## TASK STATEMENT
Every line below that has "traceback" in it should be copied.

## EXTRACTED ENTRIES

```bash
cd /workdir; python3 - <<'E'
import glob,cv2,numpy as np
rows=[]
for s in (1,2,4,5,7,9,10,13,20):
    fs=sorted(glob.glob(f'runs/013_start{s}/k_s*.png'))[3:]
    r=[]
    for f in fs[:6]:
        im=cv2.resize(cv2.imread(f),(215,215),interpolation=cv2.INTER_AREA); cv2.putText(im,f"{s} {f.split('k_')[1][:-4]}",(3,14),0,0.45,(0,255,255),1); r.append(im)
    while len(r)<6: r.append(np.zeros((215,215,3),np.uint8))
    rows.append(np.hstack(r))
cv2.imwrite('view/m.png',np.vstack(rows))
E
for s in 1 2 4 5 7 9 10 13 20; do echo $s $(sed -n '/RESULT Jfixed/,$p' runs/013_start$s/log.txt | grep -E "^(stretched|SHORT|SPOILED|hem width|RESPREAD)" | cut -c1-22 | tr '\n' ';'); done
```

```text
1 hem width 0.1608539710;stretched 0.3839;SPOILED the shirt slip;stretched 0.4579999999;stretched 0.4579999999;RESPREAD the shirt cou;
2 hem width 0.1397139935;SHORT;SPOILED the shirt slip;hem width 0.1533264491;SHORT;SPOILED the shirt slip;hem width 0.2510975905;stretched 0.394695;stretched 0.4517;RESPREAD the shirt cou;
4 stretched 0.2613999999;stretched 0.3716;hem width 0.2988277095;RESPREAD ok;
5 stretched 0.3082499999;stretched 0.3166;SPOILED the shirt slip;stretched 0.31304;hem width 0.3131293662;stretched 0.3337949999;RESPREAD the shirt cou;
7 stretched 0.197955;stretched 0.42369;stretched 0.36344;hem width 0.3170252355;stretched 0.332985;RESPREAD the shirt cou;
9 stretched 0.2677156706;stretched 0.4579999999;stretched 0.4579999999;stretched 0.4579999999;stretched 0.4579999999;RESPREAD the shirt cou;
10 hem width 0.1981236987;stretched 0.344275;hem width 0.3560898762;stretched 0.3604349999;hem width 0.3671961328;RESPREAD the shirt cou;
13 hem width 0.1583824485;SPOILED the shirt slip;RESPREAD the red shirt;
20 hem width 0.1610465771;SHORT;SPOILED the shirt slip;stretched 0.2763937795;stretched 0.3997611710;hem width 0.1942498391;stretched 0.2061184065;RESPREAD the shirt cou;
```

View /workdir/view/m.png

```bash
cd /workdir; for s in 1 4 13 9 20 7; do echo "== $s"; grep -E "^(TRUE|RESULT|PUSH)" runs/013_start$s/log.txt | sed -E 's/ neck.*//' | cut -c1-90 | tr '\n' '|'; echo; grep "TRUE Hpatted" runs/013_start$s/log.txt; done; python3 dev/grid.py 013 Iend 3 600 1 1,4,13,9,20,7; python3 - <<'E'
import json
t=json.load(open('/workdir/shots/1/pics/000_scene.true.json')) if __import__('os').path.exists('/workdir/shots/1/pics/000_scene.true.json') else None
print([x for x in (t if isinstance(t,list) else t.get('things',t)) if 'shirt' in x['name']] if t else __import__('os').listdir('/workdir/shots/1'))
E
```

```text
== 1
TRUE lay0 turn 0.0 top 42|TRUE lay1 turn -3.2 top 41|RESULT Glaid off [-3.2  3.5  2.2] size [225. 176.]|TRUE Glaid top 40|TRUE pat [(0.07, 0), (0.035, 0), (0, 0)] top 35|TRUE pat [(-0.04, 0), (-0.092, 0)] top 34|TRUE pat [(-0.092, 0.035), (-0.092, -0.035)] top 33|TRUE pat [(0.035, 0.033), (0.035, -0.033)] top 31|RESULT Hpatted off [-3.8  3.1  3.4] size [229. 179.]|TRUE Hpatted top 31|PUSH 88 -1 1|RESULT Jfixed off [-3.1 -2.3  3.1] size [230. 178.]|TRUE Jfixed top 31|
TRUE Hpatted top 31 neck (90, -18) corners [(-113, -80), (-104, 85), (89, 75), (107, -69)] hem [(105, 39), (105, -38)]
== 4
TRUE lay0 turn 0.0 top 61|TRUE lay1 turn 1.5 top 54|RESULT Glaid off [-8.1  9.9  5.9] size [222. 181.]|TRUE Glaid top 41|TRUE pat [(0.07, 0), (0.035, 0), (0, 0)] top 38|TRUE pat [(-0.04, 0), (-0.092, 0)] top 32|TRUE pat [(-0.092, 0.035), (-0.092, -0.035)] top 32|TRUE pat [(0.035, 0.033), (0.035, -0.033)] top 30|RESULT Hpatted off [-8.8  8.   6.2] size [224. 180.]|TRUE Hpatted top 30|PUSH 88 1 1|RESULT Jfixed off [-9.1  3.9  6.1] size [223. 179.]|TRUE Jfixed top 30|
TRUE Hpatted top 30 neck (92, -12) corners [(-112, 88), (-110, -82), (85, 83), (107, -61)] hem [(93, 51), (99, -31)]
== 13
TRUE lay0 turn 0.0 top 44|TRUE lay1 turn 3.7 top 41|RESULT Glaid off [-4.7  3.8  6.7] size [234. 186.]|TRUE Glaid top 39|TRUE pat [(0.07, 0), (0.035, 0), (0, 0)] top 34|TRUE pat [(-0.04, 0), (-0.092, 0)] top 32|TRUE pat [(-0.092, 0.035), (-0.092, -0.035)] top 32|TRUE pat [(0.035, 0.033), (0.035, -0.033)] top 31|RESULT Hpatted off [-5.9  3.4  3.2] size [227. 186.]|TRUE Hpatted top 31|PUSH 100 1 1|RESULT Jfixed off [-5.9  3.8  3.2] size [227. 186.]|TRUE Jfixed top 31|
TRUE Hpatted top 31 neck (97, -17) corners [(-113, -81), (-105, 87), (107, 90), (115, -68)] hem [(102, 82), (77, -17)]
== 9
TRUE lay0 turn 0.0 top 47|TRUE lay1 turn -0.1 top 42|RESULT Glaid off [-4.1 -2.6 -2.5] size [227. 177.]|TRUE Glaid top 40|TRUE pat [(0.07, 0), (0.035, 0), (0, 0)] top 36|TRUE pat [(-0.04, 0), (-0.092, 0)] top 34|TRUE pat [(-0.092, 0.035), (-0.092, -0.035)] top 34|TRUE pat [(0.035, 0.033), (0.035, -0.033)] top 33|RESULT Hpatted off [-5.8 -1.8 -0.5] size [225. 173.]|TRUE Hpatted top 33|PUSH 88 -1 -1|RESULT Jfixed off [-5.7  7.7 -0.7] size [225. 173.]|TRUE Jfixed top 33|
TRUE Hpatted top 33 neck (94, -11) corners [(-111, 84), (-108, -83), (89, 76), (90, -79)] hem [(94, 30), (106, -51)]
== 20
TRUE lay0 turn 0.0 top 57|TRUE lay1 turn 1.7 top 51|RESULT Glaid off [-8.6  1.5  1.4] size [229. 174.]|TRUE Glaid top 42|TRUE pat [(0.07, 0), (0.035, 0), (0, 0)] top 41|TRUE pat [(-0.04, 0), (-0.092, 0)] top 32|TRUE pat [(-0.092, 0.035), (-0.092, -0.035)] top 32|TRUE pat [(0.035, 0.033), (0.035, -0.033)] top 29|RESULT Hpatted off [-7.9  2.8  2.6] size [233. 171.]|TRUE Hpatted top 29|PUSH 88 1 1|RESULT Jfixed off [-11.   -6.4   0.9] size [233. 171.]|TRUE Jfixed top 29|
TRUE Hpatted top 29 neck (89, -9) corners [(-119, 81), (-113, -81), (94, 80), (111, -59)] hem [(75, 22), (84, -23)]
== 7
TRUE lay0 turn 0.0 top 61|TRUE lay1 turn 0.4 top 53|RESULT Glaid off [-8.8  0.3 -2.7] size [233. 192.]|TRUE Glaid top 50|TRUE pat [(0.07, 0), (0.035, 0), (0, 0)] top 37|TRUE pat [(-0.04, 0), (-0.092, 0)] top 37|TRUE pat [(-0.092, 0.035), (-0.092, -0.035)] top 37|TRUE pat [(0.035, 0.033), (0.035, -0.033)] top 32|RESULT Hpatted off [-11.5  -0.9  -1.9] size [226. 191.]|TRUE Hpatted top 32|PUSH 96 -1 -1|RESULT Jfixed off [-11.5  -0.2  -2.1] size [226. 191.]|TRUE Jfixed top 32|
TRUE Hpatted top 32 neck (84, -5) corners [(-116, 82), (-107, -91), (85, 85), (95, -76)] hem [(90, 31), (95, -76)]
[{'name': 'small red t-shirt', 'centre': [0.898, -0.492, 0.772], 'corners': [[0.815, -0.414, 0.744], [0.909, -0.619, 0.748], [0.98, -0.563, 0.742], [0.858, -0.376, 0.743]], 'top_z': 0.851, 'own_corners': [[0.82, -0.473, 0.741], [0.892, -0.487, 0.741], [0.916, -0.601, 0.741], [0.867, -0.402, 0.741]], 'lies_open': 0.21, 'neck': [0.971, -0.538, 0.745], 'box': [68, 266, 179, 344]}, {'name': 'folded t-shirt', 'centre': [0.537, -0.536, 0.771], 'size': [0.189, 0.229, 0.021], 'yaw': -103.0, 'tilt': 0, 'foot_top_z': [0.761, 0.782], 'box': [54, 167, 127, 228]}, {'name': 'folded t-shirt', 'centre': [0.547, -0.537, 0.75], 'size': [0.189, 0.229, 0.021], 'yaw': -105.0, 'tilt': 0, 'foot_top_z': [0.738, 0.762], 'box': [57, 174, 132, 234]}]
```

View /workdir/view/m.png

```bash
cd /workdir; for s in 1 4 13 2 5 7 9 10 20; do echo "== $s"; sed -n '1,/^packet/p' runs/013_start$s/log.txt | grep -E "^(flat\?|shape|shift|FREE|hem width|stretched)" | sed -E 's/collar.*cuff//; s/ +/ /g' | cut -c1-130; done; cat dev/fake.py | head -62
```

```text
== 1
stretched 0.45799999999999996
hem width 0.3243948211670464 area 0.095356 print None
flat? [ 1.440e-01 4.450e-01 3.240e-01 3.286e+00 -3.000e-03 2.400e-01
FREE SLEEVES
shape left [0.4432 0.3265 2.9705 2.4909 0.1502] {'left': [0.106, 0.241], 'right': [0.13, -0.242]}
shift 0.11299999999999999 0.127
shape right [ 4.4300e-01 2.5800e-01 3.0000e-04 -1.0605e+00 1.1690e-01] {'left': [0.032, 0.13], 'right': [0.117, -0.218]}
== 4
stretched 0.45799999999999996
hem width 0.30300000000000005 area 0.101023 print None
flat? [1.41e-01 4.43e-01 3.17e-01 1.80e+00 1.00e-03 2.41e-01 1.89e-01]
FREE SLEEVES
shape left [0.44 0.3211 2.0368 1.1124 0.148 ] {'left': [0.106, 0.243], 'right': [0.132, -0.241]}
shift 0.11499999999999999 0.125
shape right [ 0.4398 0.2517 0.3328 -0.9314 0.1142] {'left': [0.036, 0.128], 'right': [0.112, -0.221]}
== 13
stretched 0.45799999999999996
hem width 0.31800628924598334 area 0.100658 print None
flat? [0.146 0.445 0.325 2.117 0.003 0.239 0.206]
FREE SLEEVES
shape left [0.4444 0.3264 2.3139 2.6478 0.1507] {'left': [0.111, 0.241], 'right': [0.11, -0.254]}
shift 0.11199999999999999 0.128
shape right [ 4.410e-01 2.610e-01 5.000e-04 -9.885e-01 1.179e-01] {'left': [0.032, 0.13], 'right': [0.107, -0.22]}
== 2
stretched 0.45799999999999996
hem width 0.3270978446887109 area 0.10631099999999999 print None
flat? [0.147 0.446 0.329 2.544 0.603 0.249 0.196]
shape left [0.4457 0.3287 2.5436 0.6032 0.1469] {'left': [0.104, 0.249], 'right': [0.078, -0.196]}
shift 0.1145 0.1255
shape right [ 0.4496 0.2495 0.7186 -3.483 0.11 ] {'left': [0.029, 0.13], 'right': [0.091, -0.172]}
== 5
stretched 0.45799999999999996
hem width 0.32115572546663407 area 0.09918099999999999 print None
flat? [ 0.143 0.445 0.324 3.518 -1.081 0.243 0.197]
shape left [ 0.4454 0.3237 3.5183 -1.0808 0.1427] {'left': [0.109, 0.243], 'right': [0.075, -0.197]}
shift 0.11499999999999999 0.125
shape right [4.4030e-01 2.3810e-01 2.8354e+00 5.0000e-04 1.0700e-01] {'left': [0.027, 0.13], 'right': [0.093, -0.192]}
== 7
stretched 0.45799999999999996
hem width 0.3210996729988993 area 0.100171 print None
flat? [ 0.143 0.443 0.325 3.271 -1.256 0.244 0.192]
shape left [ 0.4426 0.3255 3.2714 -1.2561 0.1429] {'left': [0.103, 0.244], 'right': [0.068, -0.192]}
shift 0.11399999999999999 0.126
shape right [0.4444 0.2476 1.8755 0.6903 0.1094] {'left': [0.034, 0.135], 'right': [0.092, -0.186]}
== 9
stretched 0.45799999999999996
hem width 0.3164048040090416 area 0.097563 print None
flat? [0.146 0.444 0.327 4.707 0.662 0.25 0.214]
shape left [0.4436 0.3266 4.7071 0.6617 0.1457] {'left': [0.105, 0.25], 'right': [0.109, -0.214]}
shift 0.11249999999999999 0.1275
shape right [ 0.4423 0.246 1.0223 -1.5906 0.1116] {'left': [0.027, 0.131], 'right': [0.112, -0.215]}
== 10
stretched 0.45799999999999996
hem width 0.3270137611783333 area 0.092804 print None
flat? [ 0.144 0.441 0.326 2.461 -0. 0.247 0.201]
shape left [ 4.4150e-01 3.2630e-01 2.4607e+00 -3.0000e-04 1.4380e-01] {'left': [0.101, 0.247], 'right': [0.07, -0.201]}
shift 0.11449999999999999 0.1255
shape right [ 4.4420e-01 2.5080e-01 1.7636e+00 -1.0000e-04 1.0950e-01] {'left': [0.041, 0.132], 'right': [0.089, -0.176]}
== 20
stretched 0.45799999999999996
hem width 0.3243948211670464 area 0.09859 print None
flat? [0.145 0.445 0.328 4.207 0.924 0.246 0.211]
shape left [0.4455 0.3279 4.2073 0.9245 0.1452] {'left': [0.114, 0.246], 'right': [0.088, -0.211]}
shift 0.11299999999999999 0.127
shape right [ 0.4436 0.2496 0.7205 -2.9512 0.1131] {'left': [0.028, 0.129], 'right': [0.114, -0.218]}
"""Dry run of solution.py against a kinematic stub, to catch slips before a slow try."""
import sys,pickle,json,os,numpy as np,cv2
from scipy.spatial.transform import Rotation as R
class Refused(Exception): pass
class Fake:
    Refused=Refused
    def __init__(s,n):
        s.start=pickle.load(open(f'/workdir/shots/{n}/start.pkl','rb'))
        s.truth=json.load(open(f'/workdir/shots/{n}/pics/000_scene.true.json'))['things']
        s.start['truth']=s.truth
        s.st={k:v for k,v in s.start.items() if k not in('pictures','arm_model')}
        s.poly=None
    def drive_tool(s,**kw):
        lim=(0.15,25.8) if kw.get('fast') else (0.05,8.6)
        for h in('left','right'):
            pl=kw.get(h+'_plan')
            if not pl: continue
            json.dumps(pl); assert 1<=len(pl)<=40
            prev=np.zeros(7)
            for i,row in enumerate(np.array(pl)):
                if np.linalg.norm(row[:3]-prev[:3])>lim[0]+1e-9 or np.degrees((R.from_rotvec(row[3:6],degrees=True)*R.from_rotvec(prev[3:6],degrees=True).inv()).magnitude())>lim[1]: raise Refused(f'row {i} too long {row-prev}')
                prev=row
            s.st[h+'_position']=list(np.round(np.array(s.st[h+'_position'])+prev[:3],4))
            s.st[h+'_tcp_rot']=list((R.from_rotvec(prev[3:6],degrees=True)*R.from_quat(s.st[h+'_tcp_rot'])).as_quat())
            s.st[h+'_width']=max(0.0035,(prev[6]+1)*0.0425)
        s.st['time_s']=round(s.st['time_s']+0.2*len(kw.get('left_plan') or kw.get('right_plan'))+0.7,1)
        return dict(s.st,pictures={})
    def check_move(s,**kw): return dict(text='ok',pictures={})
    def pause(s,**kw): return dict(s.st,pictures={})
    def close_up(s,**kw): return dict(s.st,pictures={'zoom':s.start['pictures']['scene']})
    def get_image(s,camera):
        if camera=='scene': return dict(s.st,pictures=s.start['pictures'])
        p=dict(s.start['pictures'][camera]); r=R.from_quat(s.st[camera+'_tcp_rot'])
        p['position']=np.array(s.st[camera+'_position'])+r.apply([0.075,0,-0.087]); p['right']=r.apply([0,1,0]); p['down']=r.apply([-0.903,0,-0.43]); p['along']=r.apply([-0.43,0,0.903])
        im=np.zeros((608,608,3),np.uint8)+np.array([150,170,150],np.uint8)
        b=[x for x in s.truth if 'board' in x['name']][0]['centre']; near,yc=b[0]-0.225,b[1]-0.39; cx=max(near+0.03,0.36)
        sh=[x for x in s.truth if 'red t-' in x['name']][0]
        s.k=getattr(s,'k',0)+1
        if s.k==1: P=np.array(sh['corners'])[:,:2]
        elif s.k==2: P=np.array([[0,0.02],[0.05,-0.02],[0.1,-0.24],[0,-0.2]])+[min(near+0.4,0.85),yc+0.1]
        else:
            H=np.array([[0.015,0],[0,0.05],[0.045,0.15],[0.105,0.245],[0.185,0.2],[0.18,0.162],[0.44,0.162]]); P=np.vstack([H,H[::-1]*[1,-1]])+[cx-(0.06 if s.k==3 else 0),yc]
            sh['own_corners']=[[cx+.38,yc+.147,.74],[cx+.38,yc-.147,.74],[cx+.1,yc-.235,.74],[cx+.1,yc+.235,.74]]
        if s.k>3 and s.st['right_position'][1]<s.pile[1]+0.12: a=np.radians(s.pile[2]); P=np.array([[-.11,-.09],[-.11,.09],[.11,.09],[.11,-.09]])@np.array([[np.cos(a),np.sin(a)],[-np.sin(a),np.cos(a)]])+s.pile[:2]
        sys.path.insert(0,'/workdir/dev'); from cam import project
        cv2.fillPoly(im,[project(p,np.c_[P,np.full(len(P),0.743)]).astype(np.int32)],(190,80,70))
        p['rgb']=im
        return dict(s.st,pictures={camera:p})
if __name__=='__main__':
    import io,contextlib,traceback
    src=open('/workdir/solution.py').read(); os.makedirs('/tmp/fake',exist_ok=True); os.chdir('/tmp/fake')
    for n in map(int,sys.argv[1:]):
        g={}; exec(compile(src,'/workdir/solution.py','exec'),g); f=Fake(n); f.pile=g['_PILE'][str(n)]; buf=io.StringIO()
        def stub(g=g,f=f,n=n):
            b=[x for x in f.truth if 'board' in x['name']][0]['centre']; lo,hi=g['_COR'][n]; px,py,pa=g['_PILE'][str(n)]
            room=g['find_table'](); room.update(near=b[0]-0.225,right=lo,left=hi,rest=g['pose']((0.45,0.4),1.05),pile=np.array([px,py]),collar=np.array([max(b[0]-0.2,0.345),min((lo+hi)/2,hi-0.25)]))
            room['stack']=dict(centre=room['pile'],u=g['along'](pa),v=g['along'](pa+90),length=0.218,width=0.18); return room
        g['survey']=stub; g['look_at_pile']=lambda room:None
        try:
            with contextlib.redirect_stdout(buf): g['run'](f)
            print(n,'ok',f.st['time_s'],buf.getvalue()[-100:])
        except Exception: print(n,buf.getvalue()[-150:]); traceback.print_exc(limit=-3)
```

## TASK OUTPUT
    import io,contextlib,traceback
        except Exception: print(n,buf.getvalue()[-150:]); traceback.print_exc(limit=-3)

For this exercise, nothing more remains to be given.